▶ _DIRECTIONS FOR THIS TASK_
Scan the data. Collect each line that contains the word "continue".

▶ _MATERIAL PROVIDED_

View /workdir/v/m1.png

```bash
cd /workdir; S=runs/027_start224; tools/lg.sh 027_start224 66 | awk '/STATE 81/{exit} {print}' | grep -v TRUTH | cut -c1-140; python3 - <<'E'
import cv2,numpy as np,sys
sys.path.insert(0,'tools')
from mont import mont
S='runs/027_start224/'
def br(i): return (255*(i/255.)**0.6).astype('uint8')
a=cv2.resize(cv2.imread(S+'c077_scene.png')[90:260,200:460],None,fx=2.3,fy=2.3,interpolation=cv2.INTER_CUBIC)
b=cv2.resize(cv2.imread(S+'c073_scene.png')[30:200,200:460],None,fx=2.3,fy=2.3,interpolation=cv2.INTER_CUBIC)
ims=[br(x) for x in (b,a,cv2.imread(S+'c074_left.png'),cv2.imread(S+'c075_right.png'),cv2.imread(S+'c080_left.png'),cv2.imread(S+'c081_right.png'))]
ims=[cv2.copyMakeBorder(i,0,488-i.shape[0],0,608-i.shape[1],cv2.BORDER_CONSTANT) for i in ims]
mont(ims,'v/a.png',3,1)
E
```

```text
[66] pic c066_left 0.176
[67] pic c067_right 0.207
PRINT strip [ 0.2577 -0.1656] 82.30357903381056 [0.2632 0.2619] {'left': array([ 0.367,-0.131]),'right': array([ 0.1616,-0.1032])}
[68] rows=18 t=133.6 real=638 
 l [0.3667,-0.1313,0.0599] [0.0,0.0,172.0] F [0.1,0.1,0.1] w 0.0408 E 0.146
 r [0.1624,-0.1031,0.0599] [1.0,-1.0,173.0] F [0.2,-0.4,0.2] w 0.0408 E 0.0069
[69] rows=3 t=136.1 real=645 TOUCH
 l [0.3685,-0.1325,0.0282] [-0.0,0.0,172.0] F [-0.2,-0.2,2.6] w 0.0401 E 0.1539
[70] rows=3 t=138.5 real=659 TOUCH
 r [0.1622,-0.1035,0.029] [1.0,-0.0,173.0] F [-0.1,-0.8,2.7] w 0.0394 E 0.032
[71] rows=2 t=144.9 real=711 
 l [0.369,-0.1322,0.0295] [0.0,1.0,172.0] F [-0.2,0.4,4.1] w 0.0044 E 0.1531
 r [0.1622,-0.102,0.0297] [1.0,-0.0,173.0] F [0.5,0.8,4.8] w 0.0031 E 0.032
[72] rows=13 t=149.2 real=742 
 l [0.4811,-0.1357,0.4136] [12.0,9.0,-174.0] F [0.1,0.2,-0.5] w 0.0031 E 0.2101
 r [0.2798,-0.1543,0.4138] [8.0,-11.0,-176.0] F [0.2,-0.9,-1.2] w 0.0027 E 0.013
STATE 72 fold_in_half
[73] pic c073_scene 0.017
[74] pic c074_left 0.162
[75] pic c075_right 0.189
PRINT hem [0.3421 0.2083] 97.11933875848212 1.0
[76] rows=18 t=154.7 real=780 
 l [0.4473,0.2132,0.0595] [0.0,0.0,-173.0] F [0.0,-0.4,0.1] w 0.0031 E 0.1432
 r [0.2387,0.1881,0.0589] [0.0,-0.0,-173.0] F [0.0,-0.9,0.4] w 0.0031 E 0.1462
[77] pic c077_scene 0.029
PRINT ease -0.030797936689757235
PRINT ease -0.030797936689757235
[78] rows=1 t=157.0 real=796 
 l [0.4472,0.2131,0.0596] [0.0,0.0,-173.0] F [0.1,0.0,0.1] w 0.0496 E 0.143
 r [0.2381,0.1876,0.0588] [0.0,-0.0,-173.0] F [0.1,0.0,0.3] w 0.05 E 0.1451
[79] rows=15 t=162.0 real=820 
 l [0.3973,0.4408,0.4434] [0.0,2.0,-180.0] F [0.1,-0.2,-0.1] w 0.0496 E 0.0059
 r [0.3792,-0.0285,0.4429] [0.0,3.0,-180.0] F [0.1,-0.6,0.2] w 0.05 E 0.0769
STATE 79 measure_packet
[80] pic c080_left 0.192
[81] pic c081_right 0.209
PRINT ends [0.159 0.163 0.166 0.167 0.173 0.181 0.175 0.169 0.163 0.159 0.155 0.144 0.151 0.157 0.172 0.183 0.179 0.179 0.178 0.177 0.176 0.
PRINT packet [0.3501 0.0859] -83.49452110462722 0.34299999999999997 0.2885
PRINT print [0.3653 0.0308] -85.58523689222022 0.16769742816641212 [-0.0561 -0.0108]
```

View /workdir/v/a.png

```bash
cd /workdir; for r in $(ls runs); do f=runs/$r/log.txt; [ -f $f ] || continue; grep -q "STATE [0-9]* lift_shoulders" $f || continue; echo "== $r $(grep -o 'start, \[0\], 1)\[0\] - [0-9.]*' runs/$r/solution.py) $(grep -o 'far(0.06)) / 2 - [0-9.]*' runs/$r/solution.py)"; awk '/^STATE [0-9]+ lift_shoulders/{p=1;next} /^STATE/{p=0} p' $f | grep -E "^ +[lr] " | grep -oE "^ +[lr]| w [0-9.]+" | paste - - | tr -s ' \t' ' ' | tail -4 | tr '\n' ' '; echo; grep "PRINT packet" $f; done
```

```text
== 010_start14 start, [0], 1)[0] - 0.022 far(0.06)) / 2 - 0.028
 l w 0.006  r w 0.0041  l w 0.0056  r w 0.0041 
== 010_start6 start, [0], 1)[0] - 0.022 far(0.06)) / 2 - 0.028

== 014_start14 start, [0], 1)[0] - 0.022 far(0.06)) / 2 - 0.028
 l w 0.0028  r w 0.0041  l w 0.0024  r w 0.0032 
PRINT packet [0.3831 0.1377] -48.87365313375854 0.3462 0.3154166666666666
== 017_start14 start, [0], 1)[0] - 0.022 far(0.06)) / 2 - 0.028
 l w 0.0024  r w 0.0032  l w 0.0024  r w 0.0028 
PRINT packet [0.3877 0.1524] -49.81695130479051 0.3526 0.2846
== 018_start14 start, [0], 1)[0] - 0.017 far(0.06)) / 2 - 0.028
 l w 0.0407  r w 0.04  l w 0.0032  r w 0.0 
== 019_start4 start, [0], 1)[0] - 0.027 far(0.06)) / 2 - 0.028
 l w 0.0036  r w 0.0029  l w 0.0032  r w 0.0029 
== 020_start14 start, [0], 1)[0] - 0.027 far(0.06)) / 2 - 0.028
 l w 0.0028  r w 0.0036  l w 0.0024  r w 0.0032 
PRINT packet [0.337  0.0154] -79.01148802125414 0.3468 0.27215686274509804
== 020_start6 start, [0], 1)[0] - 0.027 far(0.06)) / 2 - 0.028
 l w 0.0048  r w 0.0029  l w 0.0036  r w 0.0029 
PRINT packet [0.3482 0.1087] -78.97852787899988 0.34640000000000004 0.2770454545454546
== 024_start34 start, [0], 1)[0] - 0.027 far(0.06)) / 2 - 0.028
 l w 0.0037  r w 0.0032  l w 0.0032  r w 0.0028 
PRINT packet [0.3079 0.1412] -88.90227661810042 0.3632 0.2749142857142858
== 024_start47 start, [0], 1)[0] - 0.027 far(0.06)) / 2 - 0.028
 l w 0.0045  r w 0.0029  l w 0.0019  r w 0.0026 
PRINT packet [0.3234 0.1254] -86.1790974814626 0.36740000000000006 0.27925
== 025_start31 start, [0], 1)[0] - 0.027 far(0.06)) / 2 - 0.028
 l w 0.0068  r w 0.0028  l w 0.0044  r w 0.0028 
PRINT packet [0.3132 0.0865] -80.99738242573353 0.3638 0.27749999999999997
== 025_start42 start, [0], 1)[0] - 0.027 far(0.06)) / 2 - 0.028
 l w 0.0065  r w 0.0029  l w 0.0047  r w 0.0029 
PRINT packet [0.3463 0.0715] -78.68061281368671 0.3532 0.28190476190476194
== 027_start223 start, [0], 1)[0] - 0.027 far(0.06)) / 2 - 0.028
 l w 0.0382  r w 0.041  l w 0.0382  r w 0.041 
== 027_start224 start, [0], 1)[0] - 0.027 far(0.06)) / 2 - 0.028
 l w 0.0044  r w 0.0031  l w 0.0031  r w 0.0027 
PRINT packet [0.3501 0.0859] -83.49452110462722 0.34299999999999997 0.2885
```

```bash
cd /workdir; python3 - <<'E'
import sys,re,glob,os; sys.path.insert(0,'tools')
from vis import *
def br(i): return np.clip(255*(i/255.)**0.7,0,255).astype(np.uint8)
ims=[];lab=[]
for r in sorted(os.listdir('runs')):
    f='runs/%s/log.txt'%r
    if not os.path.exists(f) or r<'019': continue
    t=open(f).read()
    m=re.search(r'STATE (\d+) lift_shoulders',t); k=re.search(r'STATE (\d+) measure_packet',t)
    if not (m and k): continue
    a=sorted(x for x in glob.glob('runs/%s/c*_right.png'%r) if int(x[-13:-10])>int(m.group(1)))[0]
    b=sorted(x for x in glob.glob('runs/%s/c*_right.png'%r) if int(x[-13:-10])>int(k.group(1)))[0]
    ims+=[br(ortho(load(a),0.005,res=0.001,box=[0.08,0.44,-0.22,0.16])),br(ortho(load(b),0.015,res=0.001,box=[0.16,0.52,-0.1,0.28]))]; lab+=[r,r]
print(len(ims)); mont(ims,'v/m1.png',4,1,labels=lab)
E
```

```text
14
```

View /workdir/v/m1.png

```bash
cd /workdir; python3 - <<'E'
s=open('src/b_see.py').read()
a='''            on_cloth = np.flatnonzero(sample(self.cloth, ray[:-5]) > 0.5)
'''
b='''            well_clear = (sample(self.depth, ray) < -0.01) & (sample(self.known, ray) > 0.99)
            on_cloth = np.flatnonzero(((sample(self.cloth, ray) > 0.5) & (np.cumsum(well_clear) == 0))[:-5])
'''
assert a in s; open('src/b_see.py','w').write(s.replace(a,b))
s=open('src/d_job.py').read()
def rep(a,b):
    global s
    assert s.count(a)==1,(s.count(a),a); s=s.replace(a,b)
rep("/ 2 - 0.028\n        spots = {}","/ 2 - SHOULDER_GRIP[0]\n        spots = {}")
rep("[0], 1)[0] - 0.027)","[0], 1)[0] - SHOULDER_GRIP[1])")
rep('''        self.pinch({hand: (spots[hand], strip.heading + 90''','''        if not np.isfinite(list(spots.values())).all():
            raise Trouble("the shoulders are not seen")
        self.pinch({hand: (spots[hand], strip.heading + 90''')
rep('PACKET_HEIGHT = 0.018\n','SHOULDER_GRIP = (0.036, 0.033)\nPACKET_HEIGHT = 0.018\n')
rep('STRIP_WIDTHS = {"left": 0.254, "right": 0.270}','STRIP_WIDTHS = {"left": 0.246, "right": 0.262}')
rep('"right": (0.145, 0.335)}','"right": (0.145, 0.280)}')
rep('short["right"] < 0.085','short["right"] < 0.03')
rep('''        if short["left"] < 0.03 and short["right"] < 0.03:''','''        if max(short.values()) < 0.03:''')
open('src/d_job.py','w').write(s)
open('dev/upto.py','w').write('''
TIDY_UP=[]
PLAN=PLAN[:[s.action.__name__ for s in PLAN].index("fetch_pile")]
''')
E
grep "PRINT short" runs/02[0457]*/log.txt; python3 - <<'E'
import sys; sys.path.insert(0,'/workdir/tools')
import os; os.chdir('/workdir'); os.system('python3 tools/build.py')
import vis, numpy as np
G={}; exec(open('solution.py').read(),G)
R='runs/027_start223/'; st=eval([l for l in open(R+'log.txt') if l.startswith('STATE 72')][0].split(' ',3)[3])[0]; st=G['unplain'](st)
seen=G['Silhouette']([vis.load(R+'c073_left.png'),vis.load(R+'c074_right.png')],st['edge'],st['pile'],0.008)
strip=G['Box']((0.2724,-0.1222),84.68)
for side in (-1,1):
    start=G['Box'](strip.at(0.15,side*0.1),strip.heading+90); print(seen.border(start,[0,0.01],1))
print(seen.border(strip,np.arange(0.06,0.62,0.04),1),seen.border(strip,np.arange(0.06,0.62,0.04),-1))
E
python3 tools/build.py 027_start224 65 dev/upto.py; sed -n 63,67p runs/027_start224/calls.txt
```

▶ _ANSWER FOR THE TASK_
cd /workdir; for r in $(ls runs); do f=runs/$r/log.txt; [ -f $f ] || continue; grep -q "STATE [0-9]* lift_shoulders" $f || continue; echo "== $r $(grep -o 'start, \[0\], 1)\[0\] - [0-9.]*' runs/$r/solution.py) $(grep -o 'far(0.06)) / 2 - [0-9.]*' runs/$r/solution.py)"; awk '/^STATE [0-9]+ lift_shoulders/{p=1;next} /^STATE/{p=0} p' $f | grep -E "^ +[lr] " | grep -oE "^ +[lr]| w [0-9.]+" | paste - - | tr -s ' \t' ' ' | tail -4 | tr '\n' ' '; echo; grep "PRINT packet" $f; done
    if not os.path.exists(f) or r<'019': continue
    if not (m and k): continue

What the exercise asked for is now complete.